Sydney Picasso
- Examination board member
Biography
Sydney Picasso has been writing about modern and contemporary art, archaeology and style for many years. She is the co-author, notably, with Claude Francois Baudez, of Lost Cities of the Maya, Gallimard, 1986. She also wrote Picasso, as if I were a Signature, Hachette, 1996, and The Invention of Paradise: The Photographs of Paul-Emile Miot, Edition Daniel Blau, 2008. For many years she wrote for French Vogue on contemporary art, as well as for Contemporaine, Art Press, and has contributed many essays such as The Muse: Francesco Clemente, and Picasso, A Contemporary Dialogue, Andy Warhol, The Polo Paintings, Editions Thaddaeus Ropac, Ombres Portees, Porteurs d’Ombres: Three Mexican Artists, Centre Culturel du Mexique, Paris. She co-translated John Russell’s Francis Bacon, and recently, Bite by Fabrice Hergott, in Cained and Abled: The Chapman Brothers. Recently a text on Oceanic Fish Hooks, A Small Philosophy of Ones in Fish Hooks of the South Pacific, Editions Hirmer, 2012, From Silverpoint to Silver Screen in Andy Warhol Drawings 1950's, Hirmer, 2013, and Body of Proof in Su Xiaobai, Hong Kong, 2014. She was Adjunct Director of the Musee d’Art and Histoire in Meudon, and a member of URA 5 CNRS, and RCP 394 Recherches sur les Societes Amerindiennes, et sur l’Art Rupestre. She was a Research assistant at the Ecole des Hautes Etudes en Sciences Sociales (EHESS). She was President of la Societe du Jeu de Paume (1997-2004) and is presently a board member of the Amis du Festival d’Automne de Paris, the Prix de Dessin Daniel et Florence Guerlain, and was awarded Chevalier des Arts et Lettres in 1999. She is also a member of the International Councils of Tate Modern and the Museum of Modern Art in New York, and a Trustee of the China Art Foundation, UK.
On the Royal Drawing School
Having spent the first part of my career as a researcher in the field of rock art, studying especially sketched and engraved prehistoric figures, drawing has been at the forefront of my reflexions for many years.

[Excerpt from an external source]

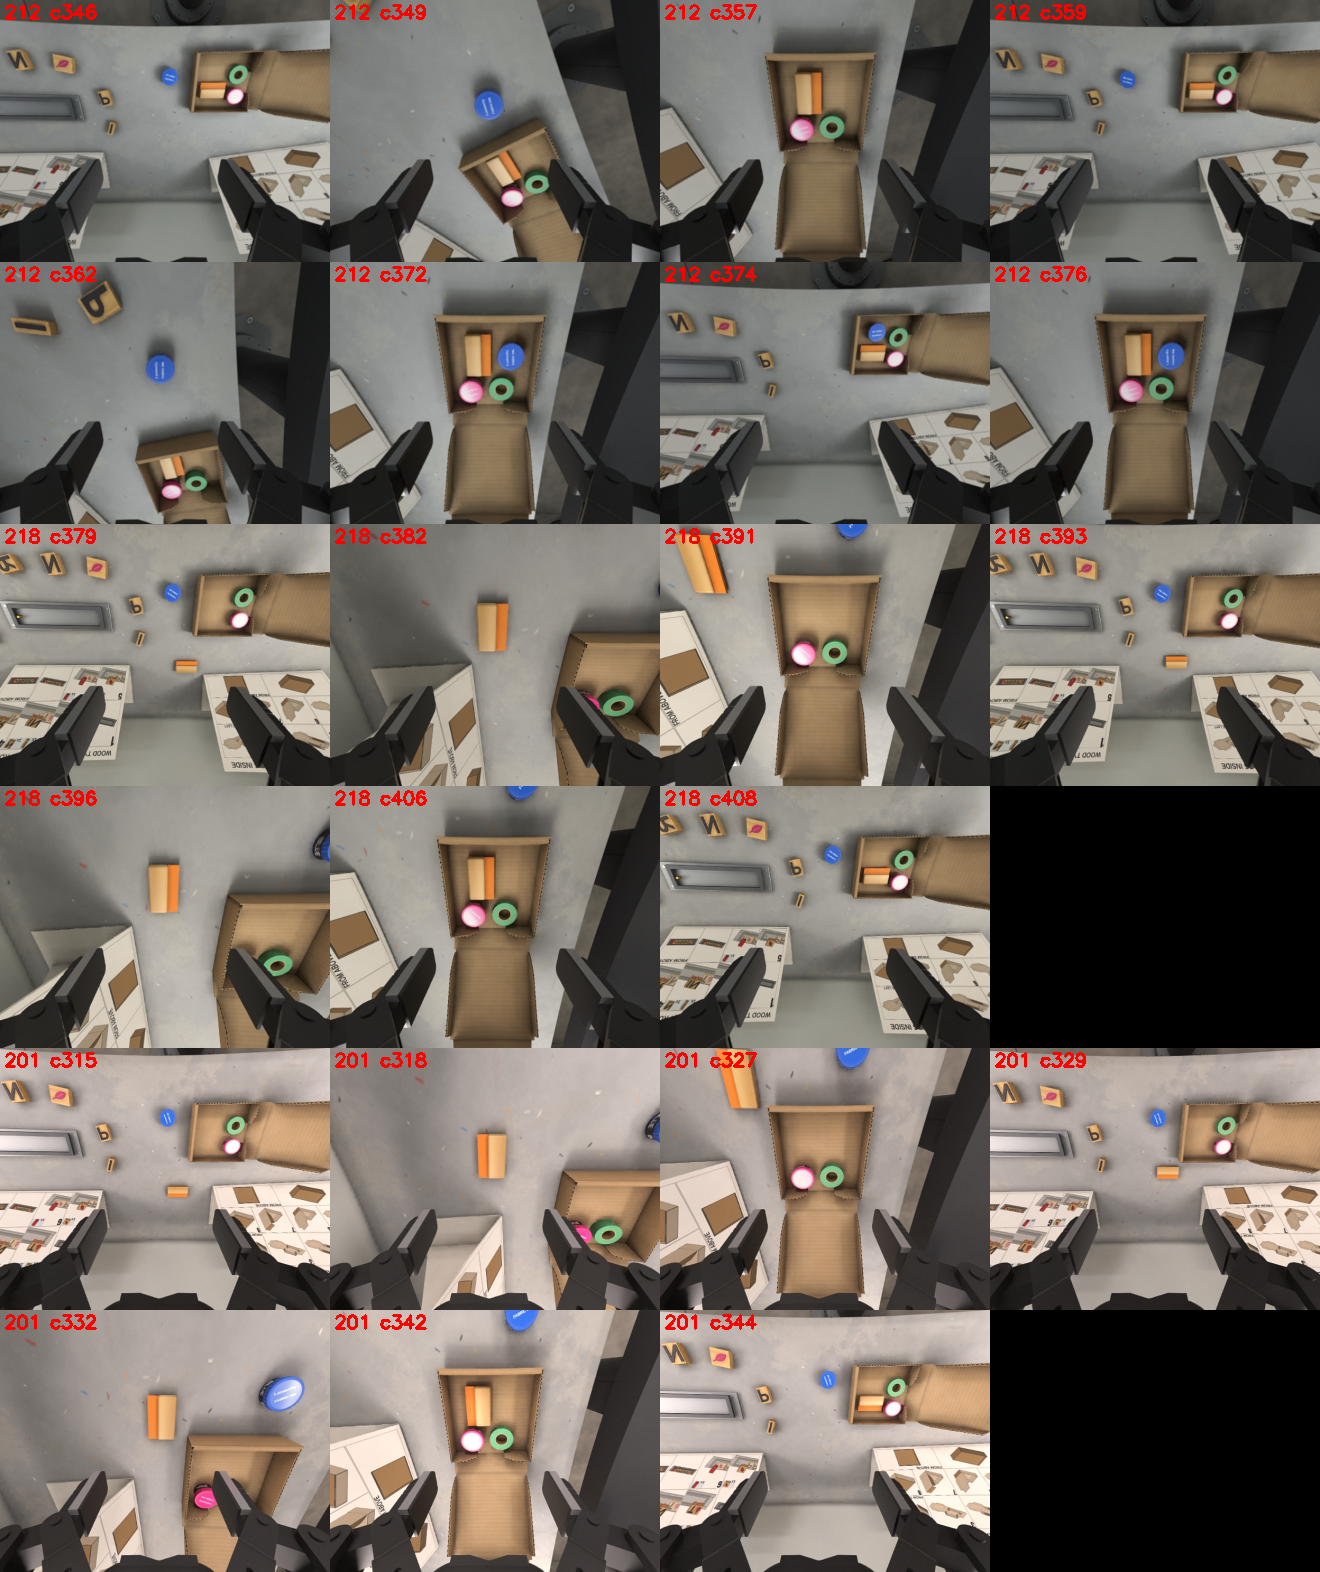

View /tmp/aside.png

In my book on Picasso "As if I were a Signature" ( Paris 1996) I examine the value of the sketchbook collection which was largely preserved by Picasso privately and forms a major volume of work in the estate, not so much for its size, but its revelation of the artist's thought process, and the nearly intact state of each sketchbook. I have come to interview and frequent many artists over the years, and it is my personal opinion that drawing is the lifeline of the plastic arts. I have written elsewhere that it is a sort of "breathing" exercise. And although I do not judge any artist if he chooses not to draw, specifically in any of the steps of his work, it does make me wonder. The young students of the Drawing School are inspiring because of their stated, and confirmed desire to draw. Each for different reasons has been very clear in expressing his or her goals. The "greenhouse" which the school represents is the ideal place to see these desires develop. It is a truly fulfilling experience, and I look forward to it every session.